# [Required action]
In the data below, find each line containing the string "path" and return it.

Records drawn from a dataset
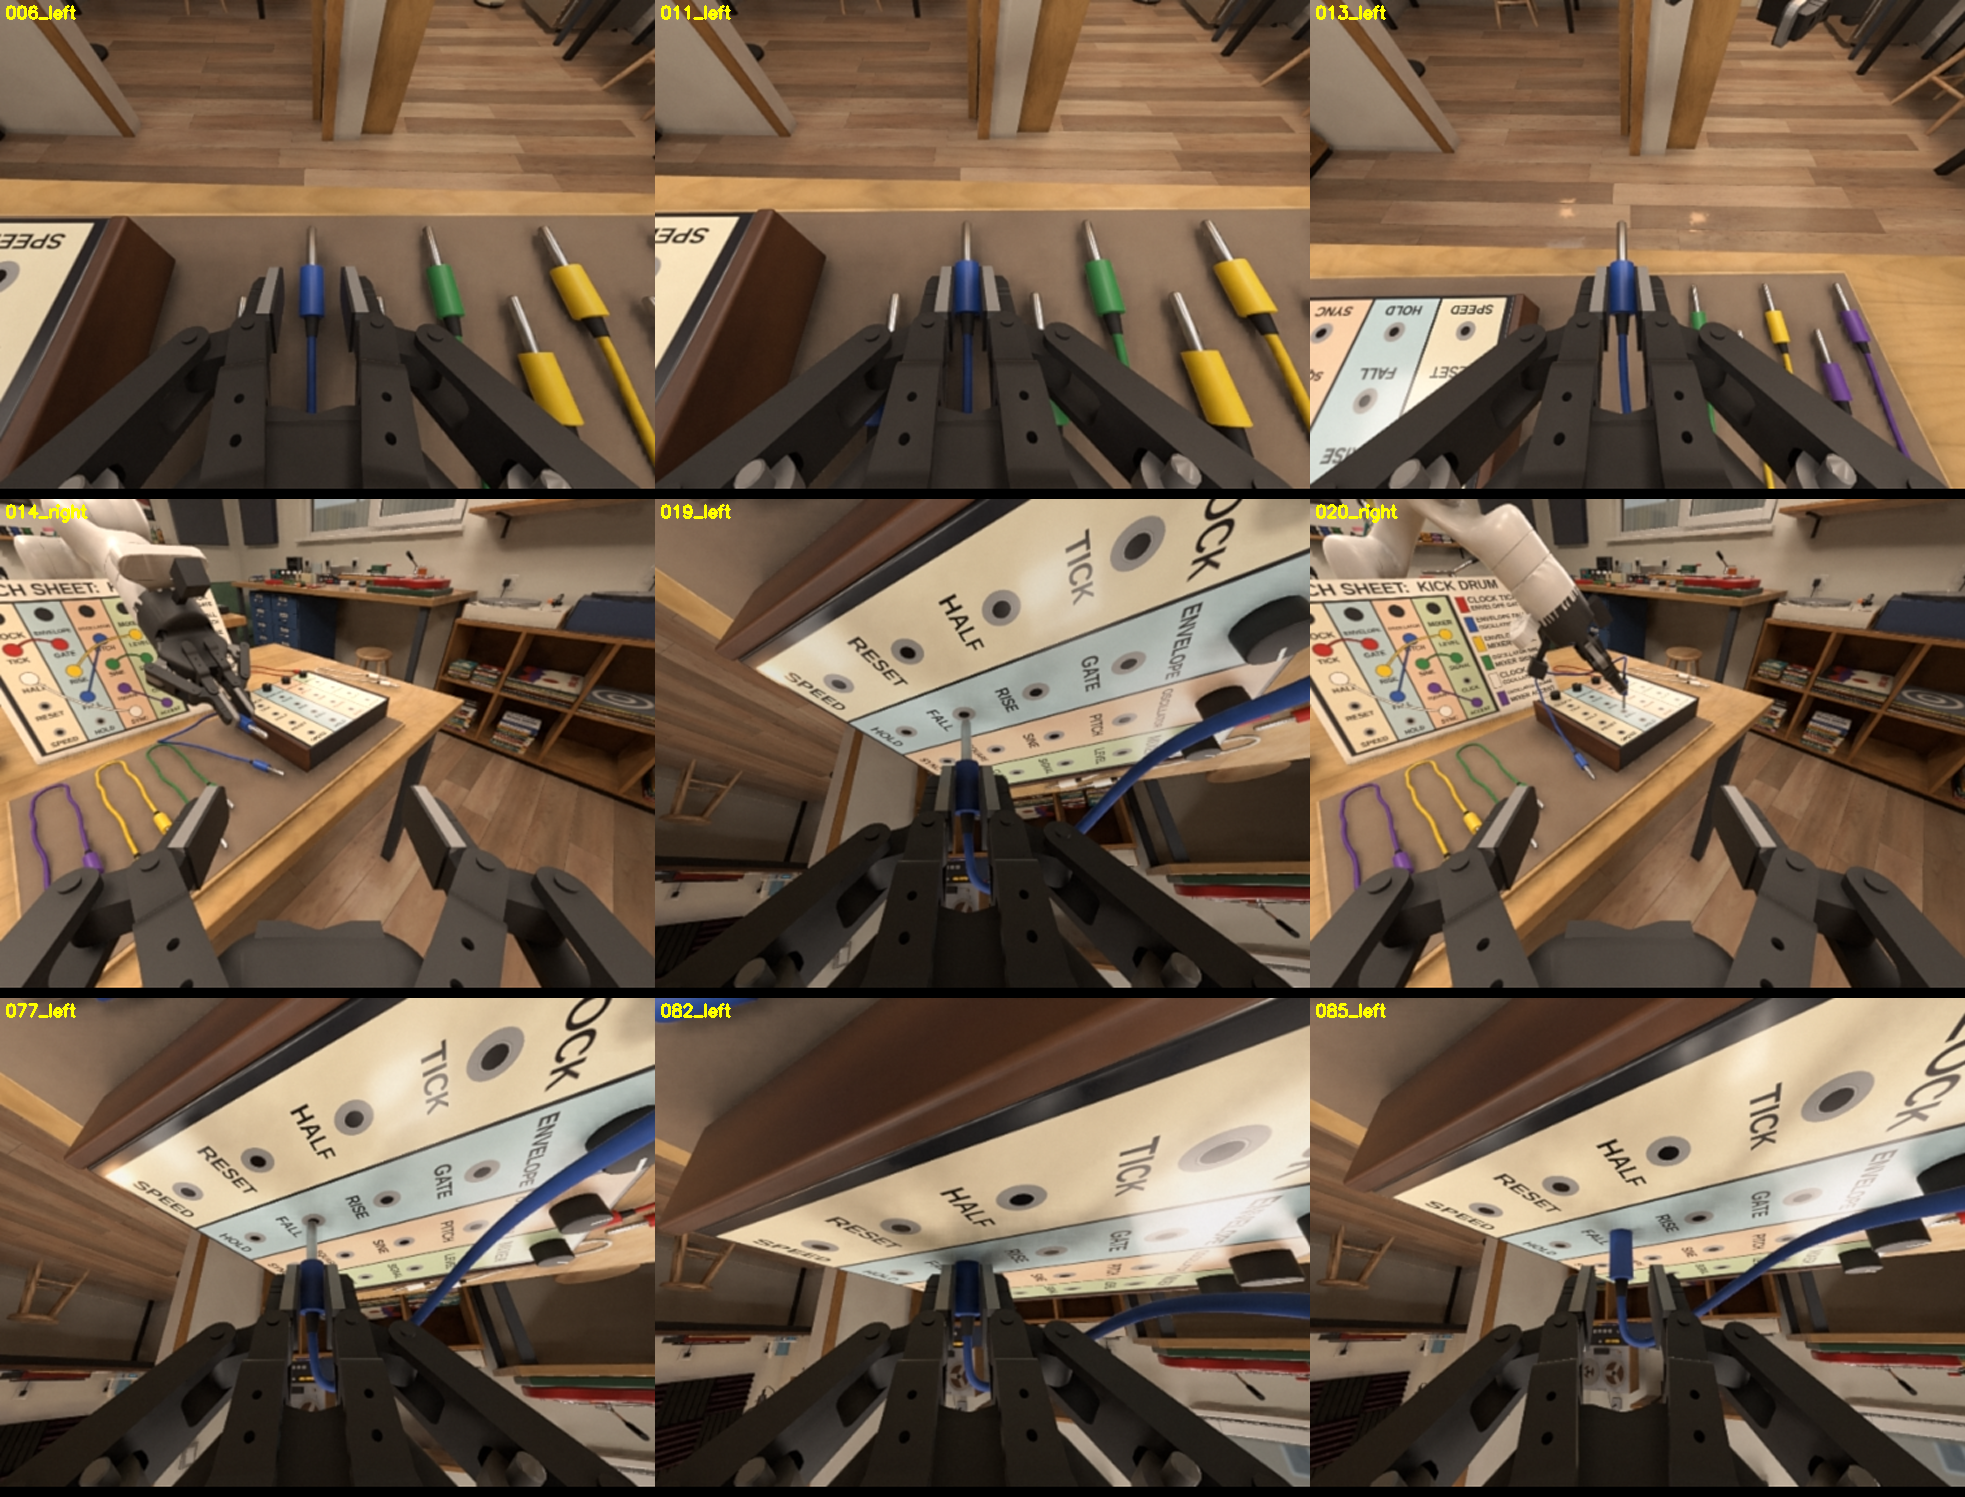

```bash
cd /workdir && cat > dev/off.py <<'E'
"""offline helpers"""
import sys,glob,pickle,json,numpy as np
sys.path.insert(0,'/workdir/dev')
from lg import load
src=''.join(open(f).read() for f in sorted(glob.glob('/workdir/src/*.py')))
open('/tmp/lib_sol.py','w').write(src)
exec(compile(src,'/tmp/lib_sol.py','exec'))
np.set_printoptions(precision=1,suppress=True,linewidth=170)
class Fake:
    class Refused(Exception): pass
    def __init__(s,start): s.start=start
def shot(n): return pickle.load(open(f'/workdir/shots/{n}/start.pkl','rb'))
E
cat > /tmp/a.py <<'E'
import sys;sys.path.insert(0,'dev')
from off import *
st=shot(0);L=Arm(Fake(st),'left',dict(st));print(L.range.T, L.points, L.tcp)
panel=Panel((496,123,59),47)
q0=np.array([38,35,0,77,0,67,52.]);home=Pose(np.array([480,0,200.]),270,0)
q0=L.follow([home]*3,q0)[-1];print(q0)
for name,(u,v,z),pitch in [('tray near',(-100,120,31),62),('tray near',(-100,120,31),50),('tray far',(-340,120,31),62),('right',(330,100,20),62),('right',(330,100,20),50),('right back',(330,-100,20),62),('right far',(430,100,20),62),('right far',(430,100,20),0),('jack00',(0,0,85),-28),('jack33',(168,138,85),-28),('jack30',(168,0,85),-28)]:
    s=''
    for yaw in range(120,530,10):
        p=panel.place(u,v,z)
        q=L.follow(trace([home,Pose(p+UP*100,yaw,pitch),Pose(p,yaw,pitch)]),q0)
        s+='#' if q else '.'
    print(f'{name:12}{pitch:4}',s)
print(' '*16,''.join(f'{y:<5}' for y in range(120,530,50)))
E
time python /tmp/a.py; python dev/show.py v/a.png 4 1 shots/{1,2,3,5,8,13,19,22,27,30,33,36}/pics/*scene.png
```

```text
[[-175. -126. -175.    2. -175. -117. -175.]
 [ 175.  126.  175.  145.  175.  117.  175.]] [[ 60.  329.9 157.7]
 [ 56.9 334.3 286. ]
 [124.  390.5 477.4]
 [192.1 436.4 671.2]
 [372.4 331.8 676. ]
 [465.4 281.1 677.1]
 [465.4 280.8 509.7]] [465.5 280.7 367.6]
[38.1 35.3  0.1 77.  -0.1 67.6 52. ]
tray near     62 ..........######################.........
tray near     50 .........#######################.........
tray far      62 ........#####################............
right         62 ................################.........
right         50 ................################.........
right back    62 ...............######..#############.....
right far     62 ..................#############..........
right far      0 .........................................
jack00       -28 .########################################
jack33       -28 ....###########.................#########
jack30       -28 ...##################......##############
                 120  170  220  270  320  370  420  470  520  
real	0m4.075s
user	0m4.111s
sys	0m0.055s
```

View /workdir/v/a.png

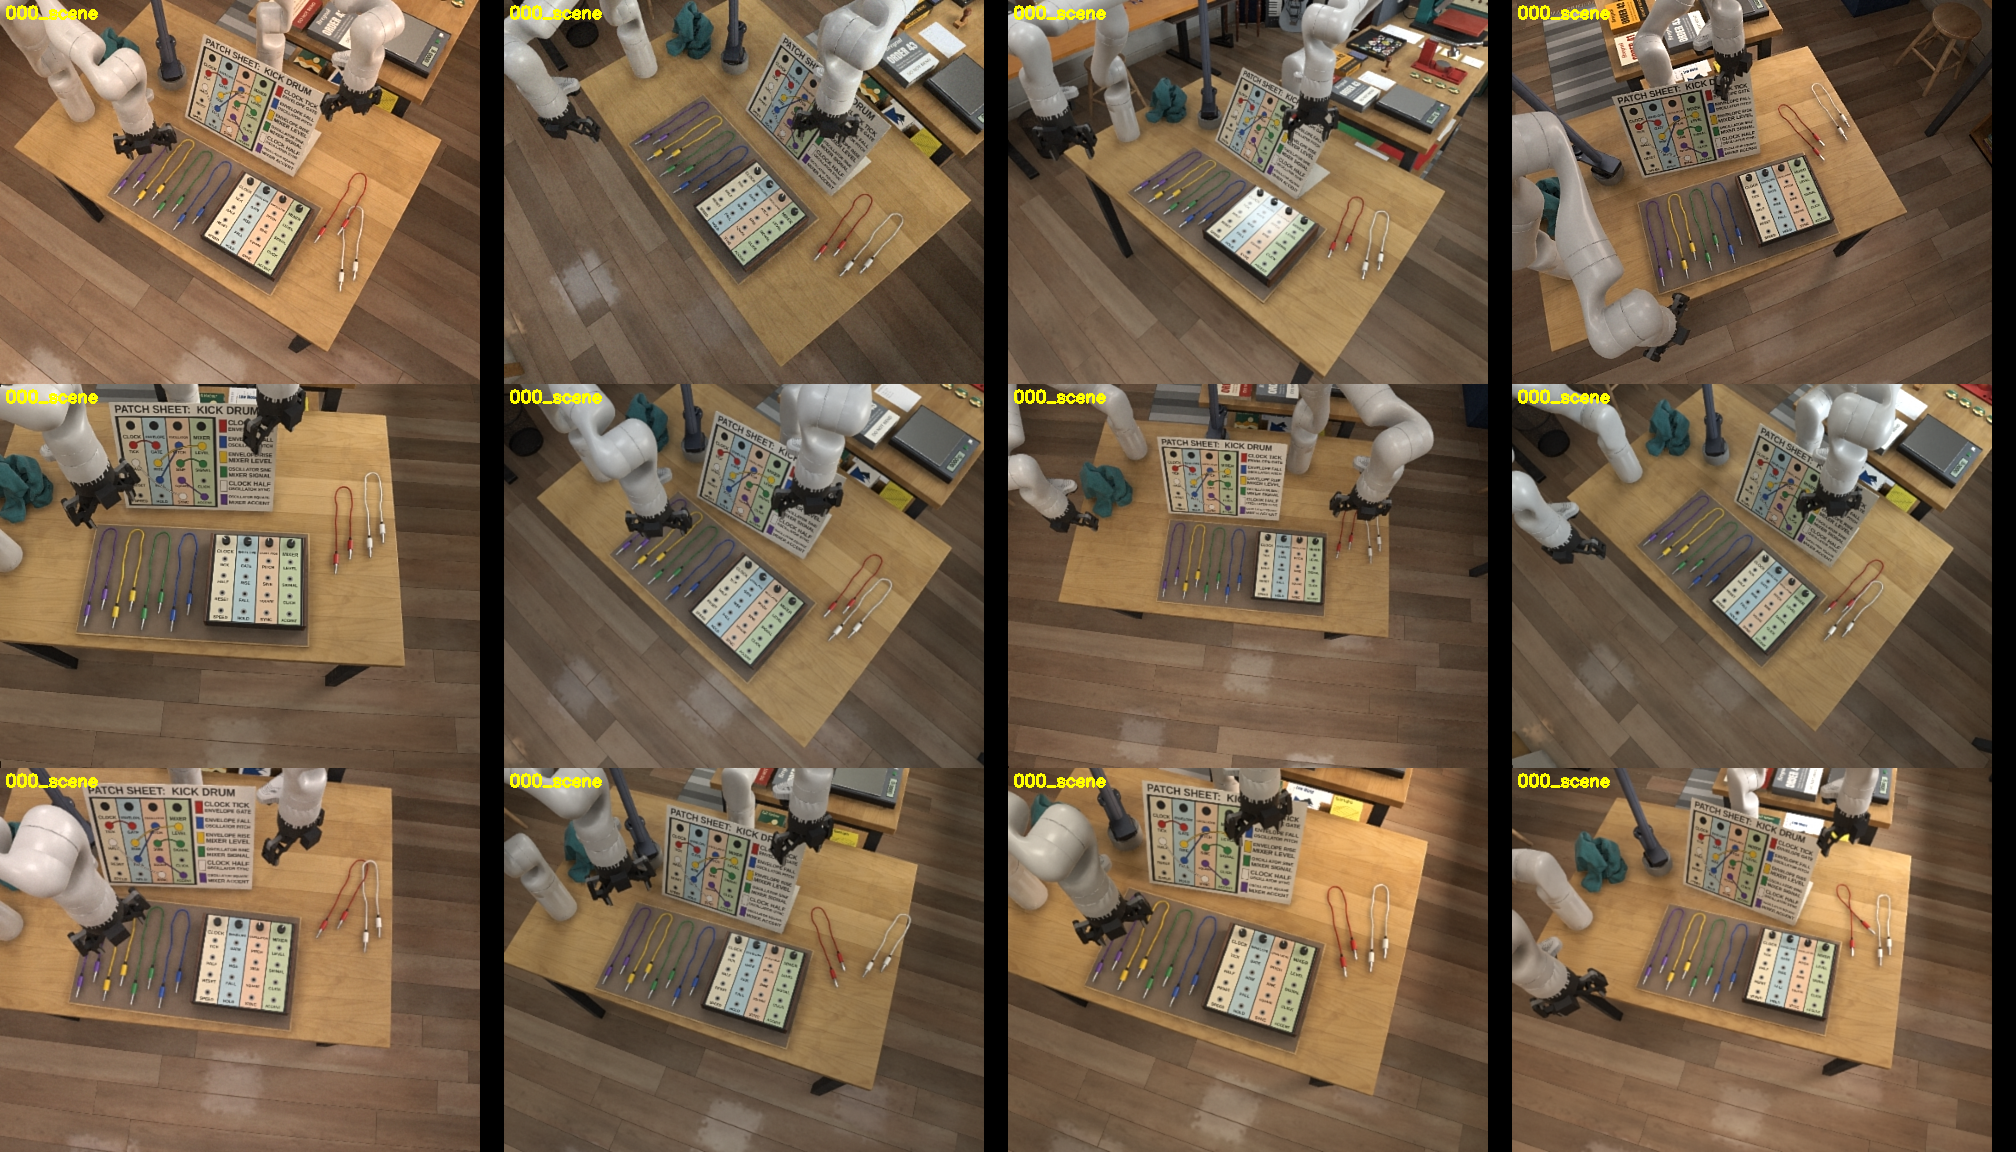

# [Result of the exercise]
sys.path.insert(0,'/workdir/dev')
import sys;sys.path.insert(0,'dev')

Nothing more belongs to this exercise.